Precision and personalized delivery of neurostimulation, such as transcranial magnetic stimulation (TMS), is believed to be critical for the effective treatment of psychiatric diseases such as major depressive disorder (MDD). In this talk, I will present our work that uses an integrated instrument consisting of simultaneous fMRI, EEG, and TMS (which we term “fET”) to determine the precise timing of TMS stimulation to deliver to an individual to maximize engagement of the therapeutic target—in this case, the anterior cingulate cortex.  I will present results from a double-blind clinical trial that uses the fET instrument to set individualized parameters of a closed-loop EEG-TMS neurostimulator for treating MDD. We demonstrate that this closed-loop precision delivery of stimulation, which is matched to specific brain dynamics, affects brain dynamics, functional and effective connectivity, and ultimately clinical outcome of the treatment.  Our approach enables new types of non-invasive neural therapeutics which are personalized to an individual as well as a disease or condition.

Christine P Hendon: Monitoring and Guidance of Cardiac Ablation Therapy with Optics

The research goals of the Structure-Function Imaging Laboratory are to develop platform optical imaging systems to enable structure-function analysis of biological organ systems.  Towards this goal, we develop optical coherence tomography (OCT) and near infrared spectroscopy (NIRS) systems and automated processing tools to correlate tissue microstructure to electrical conduction and mechanical contraction. Within this talk, I will highlight our effort towards monitoring and guidance of radiofrequency ablation therapy with optical technologies. There is typically an underlying substrate due to remodeling with the development of scar tissue or fibrosis that is the cause of the abnormalities in conduction patterns.  Therefore, better understanding how the microstructure of the myocardium influences electrical conduction will greatly inform these therapeutic procedures. We propose to use optical imaging and spectroscopy as a means to monitor and guide radiofrequency ablation treatment of cardiac arrhythmias, which will directly interrogate the tissue for characterization in real time. I will present analysis of OCT and NIRS optical signals, metrics to extract information on energy delivery, remodeling and composition, and fiber orientations within human hearts. We have shown that NIRS integrated with an RFA catheter is capable of extracting tissue information as deep as 4mm. NIRS can also assess tissue-catheter contact with high accuracy and discriminate ablated from unablated tissue. Importantly, gaps can be readily identified and maps of lesion thickness calculated. OCT detects distinguishing features between regions of myocardium within the left atrium and regions of only venous endothelium, media, and adventitia – that is, regions of transmural connective tissues – inside the pulmonary veins. Detailed tissue characteristics such as endocardial thickness, myointimal thickening, and fibrosis could also be determined. Together, this will provide the foundation for optical imaging guidance providing information on tissue architecture to improve ablation outcomes by enabling targeted ablation based on tissue structure.

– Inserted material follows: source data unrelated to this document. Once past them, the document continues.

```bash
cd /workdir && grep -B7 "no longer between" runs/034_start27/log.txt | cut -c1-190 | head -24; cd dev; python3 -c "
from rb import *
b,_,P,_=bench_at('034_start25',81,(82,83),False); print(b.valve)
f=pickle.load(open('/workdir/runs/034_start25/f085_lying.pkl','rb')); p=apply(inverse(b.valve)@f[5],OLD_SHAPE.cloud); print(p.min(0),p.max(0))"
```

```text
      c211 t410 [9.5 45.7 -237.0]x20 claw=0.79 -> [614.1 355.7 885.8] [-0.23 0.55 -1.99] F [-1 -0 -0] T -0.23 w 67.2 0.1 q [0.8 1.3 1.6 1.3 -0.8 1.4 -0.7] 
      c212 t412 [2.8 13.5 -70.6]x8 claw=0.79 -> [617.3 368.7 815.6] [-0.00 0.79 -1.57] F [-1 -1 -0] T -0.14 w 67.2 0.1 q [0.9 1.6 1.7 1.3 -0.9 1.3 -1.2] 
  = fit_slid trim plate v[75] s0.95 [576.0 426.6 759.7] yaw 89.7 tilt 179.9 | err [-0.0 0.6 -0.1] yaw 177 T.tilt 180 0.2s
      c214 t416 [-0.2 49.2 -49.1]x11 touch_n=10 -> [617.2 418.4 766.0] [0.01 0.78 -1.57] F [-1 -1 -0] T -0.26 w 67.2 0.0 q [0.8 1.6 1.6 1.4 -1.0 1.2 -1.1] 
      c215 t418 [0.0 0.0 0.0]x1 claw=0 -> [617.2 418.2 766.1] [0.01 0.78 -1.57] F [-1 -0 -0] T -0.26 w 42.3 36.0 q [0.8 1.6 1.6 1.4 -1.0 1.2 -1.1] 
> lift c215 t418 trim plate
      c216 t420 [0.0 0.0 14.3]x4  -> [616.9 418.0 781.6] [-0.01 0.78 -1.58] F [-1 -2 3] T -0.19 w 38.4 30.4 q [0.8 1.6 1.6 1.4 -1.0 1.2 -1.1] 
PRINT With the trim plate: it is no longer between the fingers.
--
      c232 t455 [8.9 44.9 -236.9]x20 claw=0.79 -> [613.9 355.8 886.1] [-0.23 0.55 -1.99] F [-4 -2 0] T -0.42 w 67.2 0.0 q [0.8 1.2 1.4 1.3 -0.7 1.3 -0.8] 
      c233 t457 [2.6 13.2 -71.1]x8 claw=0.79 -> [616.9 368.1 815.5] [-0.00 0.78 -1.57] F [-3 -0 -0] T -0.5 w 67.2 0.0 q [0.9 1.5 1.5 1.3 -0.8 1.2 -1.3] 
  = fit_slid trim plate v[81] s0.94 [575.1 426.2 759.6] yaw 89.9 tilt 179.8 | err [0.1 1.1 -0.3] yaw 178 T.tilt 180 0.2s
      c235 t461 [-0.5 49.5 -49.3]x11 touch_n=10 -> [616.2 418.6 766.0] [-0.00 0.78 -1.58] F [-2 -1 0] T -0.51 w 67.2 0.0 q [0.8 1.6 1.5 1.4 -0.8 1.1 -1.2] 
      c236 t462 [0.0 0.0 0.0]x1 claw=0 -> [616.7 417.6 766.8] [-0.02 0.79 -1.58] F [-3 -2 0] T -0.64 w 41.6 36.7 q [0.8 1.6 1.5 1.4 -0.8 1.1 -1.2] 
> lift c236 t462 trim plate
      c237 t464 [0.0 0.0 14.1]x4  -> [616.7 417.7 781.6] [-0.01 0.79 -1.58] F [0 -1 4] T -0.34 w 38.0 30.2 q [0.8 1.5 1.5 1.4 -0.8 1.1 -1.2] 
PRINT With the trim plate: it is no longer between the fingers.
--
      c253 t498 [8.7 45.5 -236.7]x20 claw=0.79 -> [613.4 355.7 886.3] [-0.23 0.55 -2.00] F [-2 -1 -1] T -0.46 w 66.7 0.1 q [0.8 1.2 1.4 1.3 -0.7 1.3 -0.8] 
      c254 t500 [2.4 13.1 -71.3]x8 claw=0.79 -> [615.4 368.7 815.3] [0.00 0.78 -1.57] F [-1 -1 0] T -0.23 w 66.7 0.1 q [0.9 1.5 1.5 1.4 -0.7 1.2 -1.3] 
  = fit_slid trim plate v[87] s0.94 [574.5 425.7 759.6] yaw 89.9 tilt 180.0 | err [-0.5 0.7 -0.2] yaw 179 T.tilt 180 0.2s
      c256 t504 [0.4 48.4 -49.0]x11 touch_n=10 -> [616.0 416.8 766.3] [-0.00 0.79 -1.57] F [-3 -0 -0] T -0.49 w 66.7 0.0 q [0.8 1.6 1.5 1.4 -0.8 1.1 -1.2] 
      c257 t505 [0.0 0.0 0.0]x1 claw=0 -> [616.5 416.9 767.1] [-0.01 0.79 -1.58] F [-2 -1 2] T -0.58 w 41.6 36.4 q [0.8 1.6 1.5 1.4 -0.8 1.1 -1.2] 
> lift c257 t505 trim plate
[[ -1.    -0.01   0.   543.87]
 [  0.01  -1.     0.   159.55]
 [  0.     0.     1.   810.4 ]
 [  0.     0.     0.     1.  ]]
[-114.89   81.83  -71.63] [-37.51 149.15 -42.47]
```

Frank Provenzano: Neuroimaging Informatics Informed Quantitative Measures

Neuroimaging has long been a staple in the diagnostic toolbox of neurologists across suspected diseases and specialties, with new ways to interpret existing clinically acquired imaging with both simple and complex methods. Conditions with no established neuroimaging signatures are being re-examined, including regard for heterogeneity and image quality, with new AI-driven imaging methods, revealing identifiable quantitative measures that may have extend the clinical utility of “already acquired” neuroimaging and inform pathogenic processes. Here we will explore some of these methods across disease and discipline, including Alzheimer’s Disease, cognitive aging, Lewy Body Dementia, epilepsy and others, and how one can capitalize on available open data neuroimaging to better understand disease risk and progression, potential therapeutics and surgical guidance.